Es ist frei von allen Schadstoffen. Somit entsteht nicht nur ein weicherer und besserer Geschmack des Trinkwassers, sondern das Osmosewasser trägt zur Verbesserung der Gesundheit bei, beispielsweise indem die Entgiftung und Entschlackung des Körpers begünstigt wird. Dadurch kann das Immunsystem gestärkt und für eine reine Haut gesorgt werden. Dank des Entschlackungseffekts kann das Osmosewasser, das sich ebenfalls für Allergiker eignet, zudem eine Diät unterstützen. Es ist außerdem ein optimales Transportmittel, da es Nährstoffe aus der Nahrung löst und sie zu den Zellen bringt.

Weshalb ist Osmosewasser besser als Quellwasser?

Quellwasser kommt aus Quellen, die tief unter der Erde liegen. Um an die Oberfläche zu gelangen, passiert das Wasser mehrere Sedimentschichten, wobei sich aus dem Gestein Mineralstoffe und Spurenelemente lösen. Je tiefer die Quelle liegt, desto mehr muss das Wasser gefiltert werden. Es heißt immer, dass die Tiefwasserquellen sicher seien. Dennoch können das krebserregende Nitrit und das giftige Glyphosat hinein gelangen.

Das Gleiche gilt für Rückstände von Medikamenten, die gesundheitsschädlich sind. Daher hat das Umweltbundesamt mehrfach gefordert, dass die Quellen geschlossen werden. Deshalb wird es zum Teil keinesfalls als unbedenklich bezeichnet, Quellwasser zu kaufen, indem zudem Verunreinigungen durch Bakterien und Keime nachgewiesen werden konnten. Osmosewasser ist die sichere Alternative, da sich auch im normalen Leitungswasser Unmengen an Schadstoffen befinden.
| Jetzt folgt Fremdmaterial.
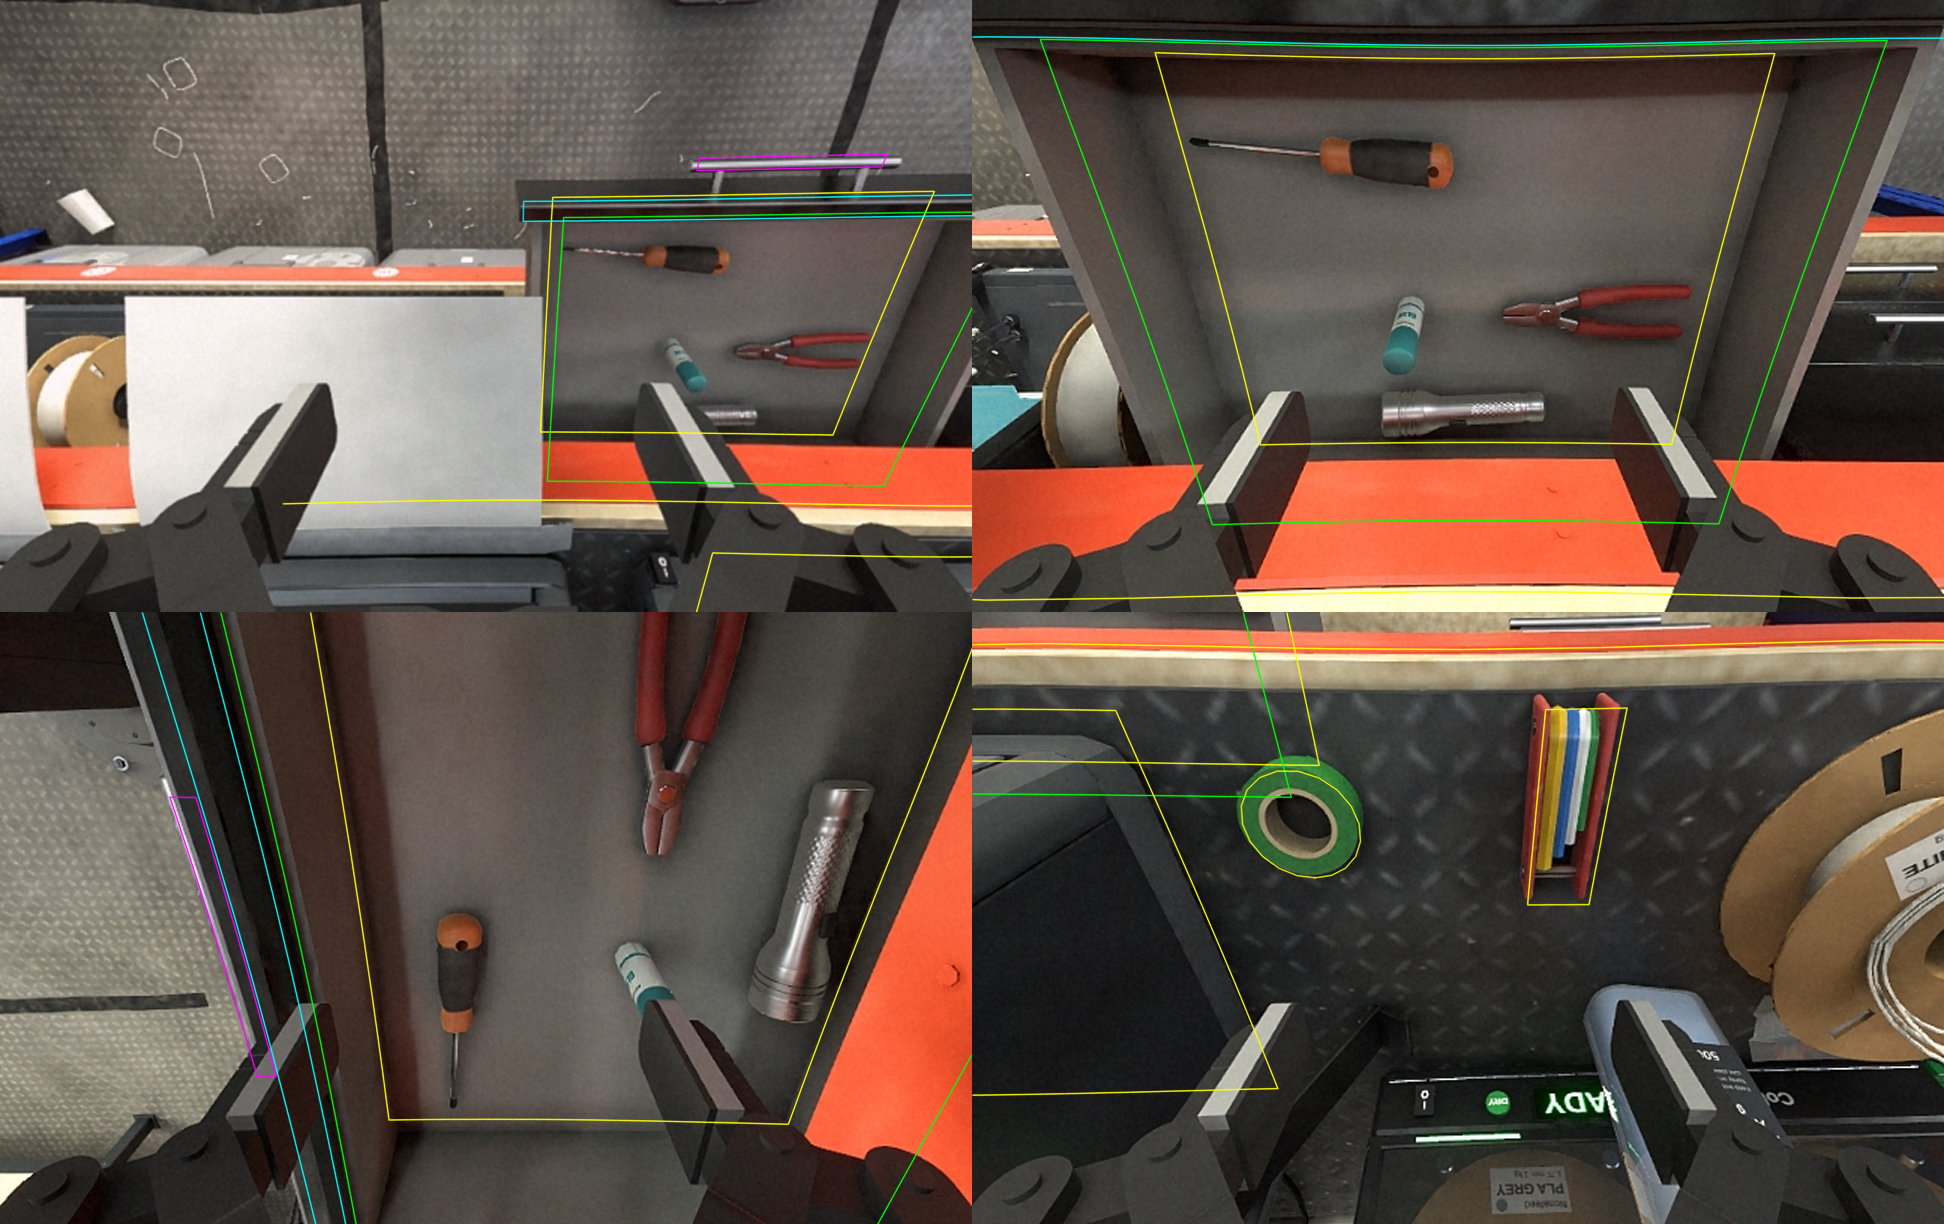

Ein weiterer Vorteil von Osmosewasser ist neben der deutlichen Kostenersparnis gegenüber teuren Quellwässern, dass die CO2-Belastung der Umwelt verhindert wird, denn das Wasser muss nicht mit dem LKW, Auto oder Schiff transportiert werden.

Einsatzgebiete von Osmosewasser

  • Basis von anderen Getränken, beispielsweise Kaffee, Tee und Schorlen
  • Speisen
  • Das Wasser für die Zubereitung von Babynahrung muss nicht abgekocht werden, sondern kann aus der Leitung verwendet werden.
  • für das Aquarium, da die Fische von einer besseren Gesundheit profitieren (viele Fischarten benötigen das reine Wasser zur Lebenserhaltung. Zudem wird der erforderliche Wasserwechsel reduziert.)
  • Haar- und Körperpflege
  • Fensterreinigung und Auto-Scheibenwischanlagen, da das Osmosewasser fleckenfrei trocknet, denn es ist kein Kalk enthalten (somit auch für Küchengeräte, Kaffeemaschinen, Dampfbügeleisen usw. geeignet)
  • zum Gießen der Pflanzen

Fazit

Wer wirklich sauberes und reines Wasser trinken möchte, sollte sich für Osmosewasser entscheiden, da die Umkehrosmose derzeit das zuverlässigste Verfahren ist, um solch ein reines und zu 100 % kalkfreies Wasser ganz bequem zu Hause herzustellen. Die modernen Anlagen können bis zu 99,9 Prozent der unerwünschten und schädlichen Stoffe aus dem Leitungswasser filtern.